In recent years, surfing has grown in popularity among women in the Muslim world.

== Women Surfing in Media ==
Women surfing have been depicted in films, surf movies, and print media. Popular movies that feature women surfers include Soul Surfer, Gidget, Blue Crush, and Blue Crush 2. Less well-known surf videos of women include Nike Leave a Message 6.0, Proximity The Movie (featuring Stephanie Gilmore), Master and Apprentice, How Women in Surfing are Changing the World, and the quarterly magazine Wahine (1995-2001) was the first to exclusively feature women and girls. It was published in Long Beach, Calif and circulated internationally.

==Women surfers and quotations==

- Bethany Hamilton is an American surfer that, despite getting attacked by a shark while surfing, and having her arm bitten off, did not stop her career as a surfer. She continued to get better and won many competitions following her attack.

"It's hard for me to describe the joy I felt after I stood up and rode wave in for the first time after the attack. I was incredibly thankful and happy inside. The tiny bit of doubt that would sometimes tell me you'll never surf again was gone in one wave."

- Marge Calhoun was a woman surfer who pioneered surfing in Hawaii. She is considered the first women surfing champion. She was indicted into the surfing hall of fame in 2003.

- Stephanie Gilmore is an Australian professional surfer and eight-time world champion on the Women's WSL World Tour. She started surfing at 9."Fear - It's a fine line between that and pushing yourself. You definitely reach new heights when you push. But fear is good. Fear keeps us alive. If we didn't have it, we'd be doing crazy things and getting in sticky situations."

- Carissa Moore is an American professional surfer. She was the first-ever winner of the Olympic Gold Medal in women's short board surfing in 2020."We all strive to find something unique and special that we are passionate about that separates us from the rest."

- Maya Gabeira is a big wave surfer who was born in Rio de Janeiro. She has five Billabong XXL Global Big Wave Award titles received from 2007–2010 and in 2012. She also won the 2009 ESPY Award for Best Female Action Sport Athlete.
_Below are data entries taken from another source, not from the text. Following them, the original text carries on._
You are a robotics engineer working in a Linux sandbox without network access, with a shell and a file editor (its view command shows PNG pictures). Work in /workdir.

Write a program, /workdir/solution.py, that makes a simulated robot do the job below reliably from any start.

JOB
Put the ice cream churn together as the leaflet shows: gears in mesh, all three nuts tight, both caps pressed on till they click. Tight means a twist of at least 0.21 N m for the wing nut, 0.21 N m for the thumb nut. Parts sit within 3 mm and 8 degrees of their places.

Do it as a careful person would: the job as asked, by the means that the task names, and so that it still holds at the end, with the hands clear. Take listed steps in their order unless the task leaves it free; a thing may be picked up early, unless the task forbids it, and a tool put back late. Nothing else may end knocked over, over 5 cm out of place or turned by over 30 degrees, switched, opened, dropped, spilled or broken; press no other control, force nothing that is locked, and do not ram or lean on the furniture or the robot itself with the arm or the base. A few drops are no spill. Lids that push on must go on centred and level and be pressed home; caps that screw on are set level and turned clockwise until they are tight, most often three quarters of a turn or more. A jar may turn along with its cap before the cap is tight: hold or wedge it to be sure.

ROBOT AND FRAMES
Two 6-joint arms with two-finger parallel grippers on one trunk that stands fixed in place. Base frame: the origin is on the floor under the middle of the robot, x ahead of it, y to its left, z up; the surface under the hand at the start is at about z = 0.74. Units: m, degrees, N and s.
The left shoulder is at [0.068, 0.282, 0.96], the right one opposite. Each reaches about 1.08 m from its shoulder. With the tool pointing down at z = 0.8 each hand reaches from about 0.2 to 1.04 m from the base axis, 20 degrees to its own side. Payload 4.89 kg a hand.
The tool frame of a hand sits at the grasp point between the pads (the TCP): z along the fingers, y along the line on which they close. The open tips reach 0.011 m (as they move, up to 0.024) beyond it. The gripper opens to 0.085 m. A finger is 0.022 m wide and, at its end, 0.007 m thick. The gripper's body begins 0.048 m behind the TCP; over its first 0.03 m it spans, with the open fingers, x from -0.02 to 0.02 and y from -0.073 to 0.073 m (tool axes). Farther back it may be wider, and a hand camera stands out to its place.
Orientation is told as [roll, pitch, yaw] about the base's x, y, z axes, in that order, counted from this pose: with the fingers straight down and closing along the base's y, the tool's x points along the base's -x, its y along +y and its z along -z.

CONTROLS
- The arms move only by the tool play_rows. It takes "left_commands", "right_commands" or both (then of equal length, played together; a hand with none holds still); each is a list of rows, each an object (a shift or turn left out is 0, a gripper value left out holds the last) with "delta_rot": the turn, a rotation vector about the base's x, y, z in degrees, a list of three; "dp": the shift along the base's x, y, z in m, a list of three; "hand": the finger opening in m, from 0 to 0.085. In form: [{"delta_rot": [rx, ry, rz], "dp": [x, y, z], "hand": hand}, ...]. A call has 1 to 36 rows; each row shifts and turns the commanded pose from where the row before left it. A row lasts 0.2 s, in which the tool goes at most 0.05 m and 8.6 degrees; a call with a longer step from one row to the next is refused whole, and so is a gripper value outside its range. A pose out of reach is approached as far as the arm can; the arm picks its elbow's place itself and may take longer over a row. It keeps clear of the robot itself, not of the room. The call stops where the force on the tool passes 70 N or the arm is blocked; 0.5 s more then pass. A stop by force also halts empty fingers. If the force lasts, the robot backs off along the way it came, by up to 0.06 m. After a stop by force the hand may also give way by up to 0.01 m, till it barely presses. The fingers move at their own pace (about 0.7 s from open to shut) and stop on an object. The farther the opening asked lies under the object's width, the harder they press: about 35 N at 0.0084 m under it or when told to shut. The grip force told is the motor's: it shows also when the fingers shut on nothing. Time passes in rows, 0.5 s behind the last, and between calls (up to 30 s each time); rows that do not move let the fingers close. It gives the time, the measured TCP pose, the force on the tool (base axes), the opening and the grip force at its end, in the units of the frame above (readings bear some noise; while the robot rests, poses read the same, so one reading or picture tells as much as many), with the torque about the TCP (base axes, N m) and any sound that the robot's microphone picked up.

- Courtney Conlogue is a 25 year old American professional surfer. In an interview with ESPN, she outlined what it takes to be a professional surfer.I think some people perceive surfing as just a lifestyle sport. This will be my sixth year competing professionally on the World Tour, and to be involved in something like this goes to show that we do fine-tune our bodies in order to be as strong as we can when we enter the water. During the offseason, I train three to five days a week, and then I train every day in the water. Depending on the way the swell is -- because our sport is based on Mother Nature -- when the waves are good, I surf probably six hours a day."

==Bibliography==
- Douglas Booth, « From Bikinis to Boardshorts: "Wahines" and the Paradoxes of Surfing Culture », Journal of Sport History, vol. 28, n°1, spring 2001, pp. 3-22.
- A. Gabbard, Girl in the curl: A century of women in surfing, Seal Press, 2000.
- Anne-Sophie Sayeux, « Femmes surfeuses, paroles d'hommes surfeurs : petits arrangements dans l'ordre des genres », in L'Harmattan 2ème congrès international de la Société de Sociologie du Sport en Langue Française, L'Harmattan, Paris, 2007, pp.85-100.
- L. Heywood, in Anita Harris (ed.), « Third-wave feminism, the global economy, and women's surfing: Sport as stealth feminism in girls' surf culture », Next Wave Cultures: Feminism, Subcultures, Activism, 2008.
- Krista Comer, Surfer Girls in the New World Order, Duke University Press, 2010.